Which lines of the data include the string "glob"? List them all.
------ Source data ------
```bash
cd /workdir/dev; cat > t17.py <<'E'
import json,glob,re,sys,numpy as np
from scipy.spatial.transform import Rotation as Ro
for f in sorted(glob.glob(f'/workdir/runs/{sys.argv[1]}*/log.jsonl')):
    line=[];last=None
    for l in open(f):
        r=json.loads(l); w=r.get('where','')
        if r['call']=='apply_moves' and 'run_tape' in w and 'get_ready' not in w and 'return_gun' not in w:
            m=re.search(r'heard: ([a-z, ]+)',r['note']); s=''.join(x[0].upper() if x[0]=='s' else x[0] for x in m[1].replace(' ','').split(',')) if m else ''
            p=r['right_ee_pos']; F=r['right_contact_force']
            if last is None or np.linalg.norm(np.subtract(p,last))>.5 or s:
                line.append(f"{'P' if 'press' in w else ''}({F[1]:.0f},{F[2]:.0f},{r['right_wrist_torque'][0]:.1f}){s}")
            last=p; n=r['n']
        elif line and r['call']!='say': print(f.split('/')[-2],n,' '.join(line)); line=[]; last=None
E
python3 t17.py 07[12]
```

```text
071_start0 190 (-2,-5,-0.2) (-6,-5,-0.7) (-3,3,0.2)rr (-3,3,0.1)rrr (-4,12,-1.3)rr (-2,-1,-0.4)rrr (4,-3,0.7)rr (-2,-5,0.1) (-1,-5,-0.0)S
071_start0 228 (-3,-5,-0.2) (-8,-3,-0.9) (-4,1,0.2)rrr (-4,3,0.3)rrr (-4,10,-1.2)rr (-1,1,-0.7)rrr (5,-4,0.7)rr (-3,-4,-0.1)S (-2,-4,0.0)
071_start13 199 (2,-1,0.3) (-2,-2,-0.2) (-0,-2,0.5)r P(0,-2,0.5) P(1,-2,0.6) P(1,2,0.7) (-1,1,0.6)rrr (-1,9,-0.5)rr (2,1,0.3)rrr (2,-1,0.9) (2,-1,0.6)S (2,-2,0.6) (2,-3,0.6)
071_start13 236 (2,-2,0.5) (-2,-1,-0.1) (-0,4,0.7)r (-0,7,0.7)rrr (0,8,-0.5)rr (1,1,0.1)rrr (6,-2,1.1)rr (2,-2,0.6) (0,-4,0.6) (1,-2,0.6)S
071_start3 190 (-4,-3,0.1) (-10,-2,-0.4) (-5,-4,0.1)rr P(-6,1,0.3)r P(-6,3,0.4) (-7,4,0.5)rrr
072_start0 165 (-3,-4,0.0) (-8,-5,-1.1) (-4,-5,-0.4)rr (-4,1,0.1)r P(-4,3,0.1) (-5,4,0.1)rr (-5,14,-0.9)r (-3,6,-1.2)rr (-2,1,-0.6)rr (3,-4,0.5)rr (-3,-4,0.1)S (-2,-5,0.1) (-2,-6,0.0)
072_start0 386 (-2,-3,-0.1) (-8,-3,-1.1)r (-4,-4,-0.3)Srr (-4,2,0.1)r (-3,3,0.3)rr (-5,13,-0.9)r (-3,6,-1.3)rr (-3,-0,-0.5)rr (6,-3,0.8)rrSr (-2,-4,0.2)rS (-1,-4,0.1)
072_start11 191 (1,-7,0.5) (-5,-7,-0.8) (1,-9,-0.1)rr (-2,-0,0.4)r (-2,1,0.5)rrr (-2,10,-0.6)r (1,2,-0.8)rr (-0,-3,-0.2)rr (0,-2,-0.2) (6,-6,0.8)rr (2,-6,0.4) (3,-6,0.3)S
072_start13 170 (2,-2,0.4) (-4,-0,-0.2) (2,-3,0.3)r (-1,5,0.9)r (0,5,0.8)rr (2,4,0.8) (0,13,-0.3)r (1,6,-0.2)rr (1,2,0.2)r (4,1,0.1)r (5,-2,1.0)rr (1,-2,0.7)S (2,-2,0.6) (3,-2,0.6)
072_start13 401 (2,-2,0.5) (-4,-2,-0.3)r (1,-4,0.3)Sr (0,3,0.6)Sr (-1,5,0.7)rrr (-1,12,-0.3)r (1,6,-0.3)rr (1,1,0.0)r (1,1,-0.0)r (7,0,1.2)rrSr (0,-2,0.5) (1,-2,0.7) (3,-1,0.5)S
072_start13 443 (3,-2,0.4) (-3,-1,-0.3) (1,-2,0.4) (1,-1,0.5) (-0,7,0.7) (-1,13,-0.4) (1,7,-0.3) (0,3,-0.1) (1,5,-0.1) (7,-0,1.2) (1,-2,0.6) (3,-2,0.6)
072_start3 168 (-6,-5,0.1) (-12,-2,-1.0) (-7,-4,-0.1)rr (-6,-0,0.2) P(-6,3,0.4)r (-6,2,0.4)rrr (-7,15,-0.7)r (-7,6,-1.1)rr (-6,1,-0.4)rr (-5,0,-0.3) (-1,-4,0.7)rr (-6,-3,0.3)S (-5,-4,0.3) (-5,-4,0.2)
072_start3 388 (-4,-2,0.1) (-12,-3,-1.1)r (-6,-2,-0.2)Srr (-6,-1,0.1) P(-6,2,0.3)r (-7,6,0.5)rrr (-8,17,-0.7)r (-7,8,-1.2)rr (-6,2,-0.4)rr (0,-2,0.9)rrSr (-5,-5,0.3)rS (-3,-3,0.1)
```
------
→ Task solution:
import json,glob,re,sys,numpy as np
for f in sorted(glob.glob(f'/workdir/runs/{sys.argv[1]}*/log.jsonl')):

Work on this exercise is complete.